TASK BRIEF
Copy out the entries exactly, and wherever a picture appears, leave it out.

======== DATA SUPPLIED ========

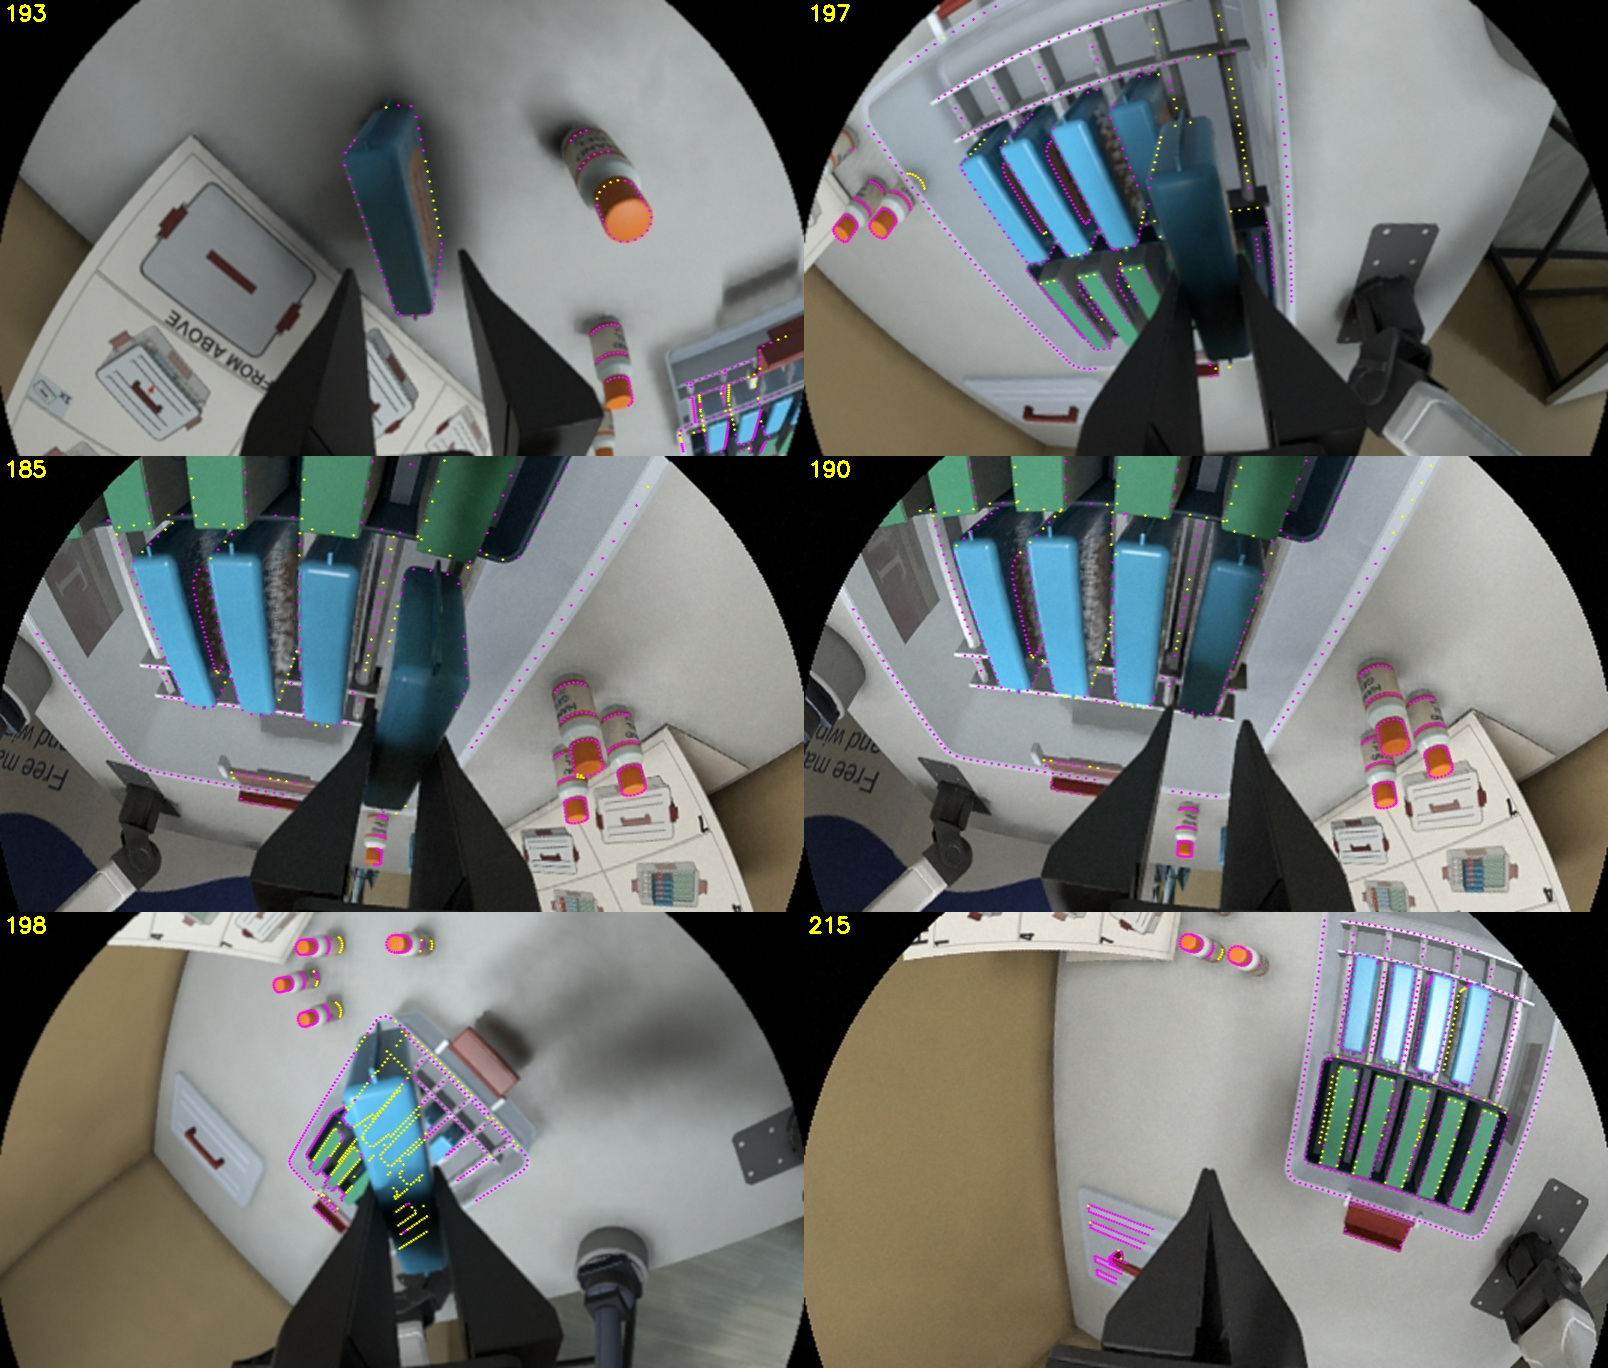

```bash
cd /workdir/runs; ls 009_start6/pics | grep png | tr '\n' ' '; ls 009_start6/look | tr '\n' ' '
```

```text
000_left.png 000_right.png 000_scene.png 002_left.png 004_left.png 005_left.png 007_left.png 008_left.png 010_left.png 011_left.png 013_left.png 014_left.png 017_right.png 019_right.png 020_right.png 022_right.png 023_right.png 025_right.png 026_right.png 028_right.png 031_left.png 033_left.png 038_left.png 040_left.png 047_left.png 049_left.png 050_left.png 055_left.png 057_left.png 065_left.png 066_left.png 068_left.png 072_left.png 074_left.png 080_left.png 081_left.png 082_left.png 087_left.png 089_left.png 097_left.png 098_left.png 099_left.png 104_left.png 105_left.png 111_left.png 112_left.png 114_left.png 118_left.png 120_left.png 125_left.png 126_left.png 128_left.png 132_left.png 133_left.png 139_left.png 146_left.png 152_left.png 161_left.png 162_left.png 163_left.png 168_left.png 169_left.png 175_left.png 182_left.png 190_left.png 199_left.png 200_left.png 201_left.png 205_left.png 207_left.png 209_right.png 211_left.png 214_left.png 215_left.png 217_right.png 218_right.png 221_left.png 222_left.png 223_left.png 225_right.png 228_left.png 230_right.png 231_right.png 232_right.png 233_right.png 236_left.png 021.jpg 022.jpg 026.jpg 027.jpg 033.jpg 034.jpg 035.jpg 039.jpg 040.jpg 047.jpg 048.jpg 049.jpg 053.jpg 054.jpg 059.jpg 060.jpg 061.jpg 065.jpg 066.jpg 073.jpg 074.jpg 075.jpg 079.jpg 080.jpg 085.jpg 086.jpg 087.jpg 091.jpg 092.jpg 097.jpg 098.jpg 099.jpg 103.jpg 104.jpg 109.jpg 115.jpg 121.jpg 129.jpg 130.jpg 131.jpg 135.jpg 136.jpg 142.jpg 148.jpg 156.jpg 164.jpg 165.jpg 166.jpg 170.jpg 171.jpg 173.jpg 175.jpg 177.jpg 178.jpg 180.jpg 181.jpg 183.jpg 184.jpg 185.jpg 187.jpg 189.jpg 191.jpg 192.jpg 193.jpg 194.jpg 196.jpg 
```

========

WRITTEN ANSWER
```bash
cd /workdir/runs; ls 009_start6/pics | grep png | tr '\n' ' '; ls 009_start6/look | tr '\n' ' '
```

```text
000_left.png 000_right.png 000_scene.png 002_left.png 004_left.png 005_left.png 007_left.png 008_left.png 010_left.png 011_left.png 013_left.png 014_left.png 017_right.png 019_right.png 020_right.png 022_right.png 023_right.png 025_right.png 026_right.png 028_right.png 031_left.png 033_left.png 038_left.png 040_left.png 047_left.png 049_left.png 050_left.png 055_left.png 057_left.png 065_left.png 066_left.png 068_left.png 072_left.png 074_left.png 080_left.png 081_left.png 082_left.png 087_left.png 089_left.png 097_left.png 098_left.png 099_left.png 104_left.png 105_left.png 111_left.png 112_left.png 114_left.png 118_left.png 120_left.png 125_left.png 126_left.png 128_left.png 132_left.png 133_left.png 139_left.png 146_left.png 152_left.png 161_left.png 162_left.png 163_left.png 168_left.png 169_left.png 175_left.png 182_left.png 190_left.png 199_left.png 200_left.png 201_left.png 205_left.png 207_left.png 209_right.png 211_left.png 214_left.png 215_left.png 217_right.png 218_right.png 221_left.png 222_left.png 223_left.png 225_right.png 228_left.png 230_right.png 231_right.png 232_right.png 233_right.png 236_left.png 021.jpg 022.jpg 026.jpg 027.jpg 033.jpg 034.jpg 035.jpg 039.jpg 040.jpg 047.jpg 048.jpg 049.jpg 053.jpg 054.jpg 059.jpg 060.jpg 061.jpg 065.jpg 066.jpg 073.jpg 074.jpg 075.jpg 079.jpg 080.jpg 085.jpg 086.jpg 087.jpg 091.jpg 092.jpg 097.jpg 098.jpg 099.jpg 103.jpg 104.jpg 109.jpg 115.jpg 121.jpg 129.jpg 130.jpg 131.jpg 135.jpg 136.jpg 142.jpg 148.jpg 156.jpg 164.jpg 165.jpg 166.jpg 170.jpg 171.jpg 173.jpg 175.jpg 177.jpg 178.jpg 180.jpg 181.jpg 183.jpg 184.jpg 185.jpg 187.jpg 189.jpg 191.jpg 192.jpg 193.jpg 194.jpg 196.jpg 
```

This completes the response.